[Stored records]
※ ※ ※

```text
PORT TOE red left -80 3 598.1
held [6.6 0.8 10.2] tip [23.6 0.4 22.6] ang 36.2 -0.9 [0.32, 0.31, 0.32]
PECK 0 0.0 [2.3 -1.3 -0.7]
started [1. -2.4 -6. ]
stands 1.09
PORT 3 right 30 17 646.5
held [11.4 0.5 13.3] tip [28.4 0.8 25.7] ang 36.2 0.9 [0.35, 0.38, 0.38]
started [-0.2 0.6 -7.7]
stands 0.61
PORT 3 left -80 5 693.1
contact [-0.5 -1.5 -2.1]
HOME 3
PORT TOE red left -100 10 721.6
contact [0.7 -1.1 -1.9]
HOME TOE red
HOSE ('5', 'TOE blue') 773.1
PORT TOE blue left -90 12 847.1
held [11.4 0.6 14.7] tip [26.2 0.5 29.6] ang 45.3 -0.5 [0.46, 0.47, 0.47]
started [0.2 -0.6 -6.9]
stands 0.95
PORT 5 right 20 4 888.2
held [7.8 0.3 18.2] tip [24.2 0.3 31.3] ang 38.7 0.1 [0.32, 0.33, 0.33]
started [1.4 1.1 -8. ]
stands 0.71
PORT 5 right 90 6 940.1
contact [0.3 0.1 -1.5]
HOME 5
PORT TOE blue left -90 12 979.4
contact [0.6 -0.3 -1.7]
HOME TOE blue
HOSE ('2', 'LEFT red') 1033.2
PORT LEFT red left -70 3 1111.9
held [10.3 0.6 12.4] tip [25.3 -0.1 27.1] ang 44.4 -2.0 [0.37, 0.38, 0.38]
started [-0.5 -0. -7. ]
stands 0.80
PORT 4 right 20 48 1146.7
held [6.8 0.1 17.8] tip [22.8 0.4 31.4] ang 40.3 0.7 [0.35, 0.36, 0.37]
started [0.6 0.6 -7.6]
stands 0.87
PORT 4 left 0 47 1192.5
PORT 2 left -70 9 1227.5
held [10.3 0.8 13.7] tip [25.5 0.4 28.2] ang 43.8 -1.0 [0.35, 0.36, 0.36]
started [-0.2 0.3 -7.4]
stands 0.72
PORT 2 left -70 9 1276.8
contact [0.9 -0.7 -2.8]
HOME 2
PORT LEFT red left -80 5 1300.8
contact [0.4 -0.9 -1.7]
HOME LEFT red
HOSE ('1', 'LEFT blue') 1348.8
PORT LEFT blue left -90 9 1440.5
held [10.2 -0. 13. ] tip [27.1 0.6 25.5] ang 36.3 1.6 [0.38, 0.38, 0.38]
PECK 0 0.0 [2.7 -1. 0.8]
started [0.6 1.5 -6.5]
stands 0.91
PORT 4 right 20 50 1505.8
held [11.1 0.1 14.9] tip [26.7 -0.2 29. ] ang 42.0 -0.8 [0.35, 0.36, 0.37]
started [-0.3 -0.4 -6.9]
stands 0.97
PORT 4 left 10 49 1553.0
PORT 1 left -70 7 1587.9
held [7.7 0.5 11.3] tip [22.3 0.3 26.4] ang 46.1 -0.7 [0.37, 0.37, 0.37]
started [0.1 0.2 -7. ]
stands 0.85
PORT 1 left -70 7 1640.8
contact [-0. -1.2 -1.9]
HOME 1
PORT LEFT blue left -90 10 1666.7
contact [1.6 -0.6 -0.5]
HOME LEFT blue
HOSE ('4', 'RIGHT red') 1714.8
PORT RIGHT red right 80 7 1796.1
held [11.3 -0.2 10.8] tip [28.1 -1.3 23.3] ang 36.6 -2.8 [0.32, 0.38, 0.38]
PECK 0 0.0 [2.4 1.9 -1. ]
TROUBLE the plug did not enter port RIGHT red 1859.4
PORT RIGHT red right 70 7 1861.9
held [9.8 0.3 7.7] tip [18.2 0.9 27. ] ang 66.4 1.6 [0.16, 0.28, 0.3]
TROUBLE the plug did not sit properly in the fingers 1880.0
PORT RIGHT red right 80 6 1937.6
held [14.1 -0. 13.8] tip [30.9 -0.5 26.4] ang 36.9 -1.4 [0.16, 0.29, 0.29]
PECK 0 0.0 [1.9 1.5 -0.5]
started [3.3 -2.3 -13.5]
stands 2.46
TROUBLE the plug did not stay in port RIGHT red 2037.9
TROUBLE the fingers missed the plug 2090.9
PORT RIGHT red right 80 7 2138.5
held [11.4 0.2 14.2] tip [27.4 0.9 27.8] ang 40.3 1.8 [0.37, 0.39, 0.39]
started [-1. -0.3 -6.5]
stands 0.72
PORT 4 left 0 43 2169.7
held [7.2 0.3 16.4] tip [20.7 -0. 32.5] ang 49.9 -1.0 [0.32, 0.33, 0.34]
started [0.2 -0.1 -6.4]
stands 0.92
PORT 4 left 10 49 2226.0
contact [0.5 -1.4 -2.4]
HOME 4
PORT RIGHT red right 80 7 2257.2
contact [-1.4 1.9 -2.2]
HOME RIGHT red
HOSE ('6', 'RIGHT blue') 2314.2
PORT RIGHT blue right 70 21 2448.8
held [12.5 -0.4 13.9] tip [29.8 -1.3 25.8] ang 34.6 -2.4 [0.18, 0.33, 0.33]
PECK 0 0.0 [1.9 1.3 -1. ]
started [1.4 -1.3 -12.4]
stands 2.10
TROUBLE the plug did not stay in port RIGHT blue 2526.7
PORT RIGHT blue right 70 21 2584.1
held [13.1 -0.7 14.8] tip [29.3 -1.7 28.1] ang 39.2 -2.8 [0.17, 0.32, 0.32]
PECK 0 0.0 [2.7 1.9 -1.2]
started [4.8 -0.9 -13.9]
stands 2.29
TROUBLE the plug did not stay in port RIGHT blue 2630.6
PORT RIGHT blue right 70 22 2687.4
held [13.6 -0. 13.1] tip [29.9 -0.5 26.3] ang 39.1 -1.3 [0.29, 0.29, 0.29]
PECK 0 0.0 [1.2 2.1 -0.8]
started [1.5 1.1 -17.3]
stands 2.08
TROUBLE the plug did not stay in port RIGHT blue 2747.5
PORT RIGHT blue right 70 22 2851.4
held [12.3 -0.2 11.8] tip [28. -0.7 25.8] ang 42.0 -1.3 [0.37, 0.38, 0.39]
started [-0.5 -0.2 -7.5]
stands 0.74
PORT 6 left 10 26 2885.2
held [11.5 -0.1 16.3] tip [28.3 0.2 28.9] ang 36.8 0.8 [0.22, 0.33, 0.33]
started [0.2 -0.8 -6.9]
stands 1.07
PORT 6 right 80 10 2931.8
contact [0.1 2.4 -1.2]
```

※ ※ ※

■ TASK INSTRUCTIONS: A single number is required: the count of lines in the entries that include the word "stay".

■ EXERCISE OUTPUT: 4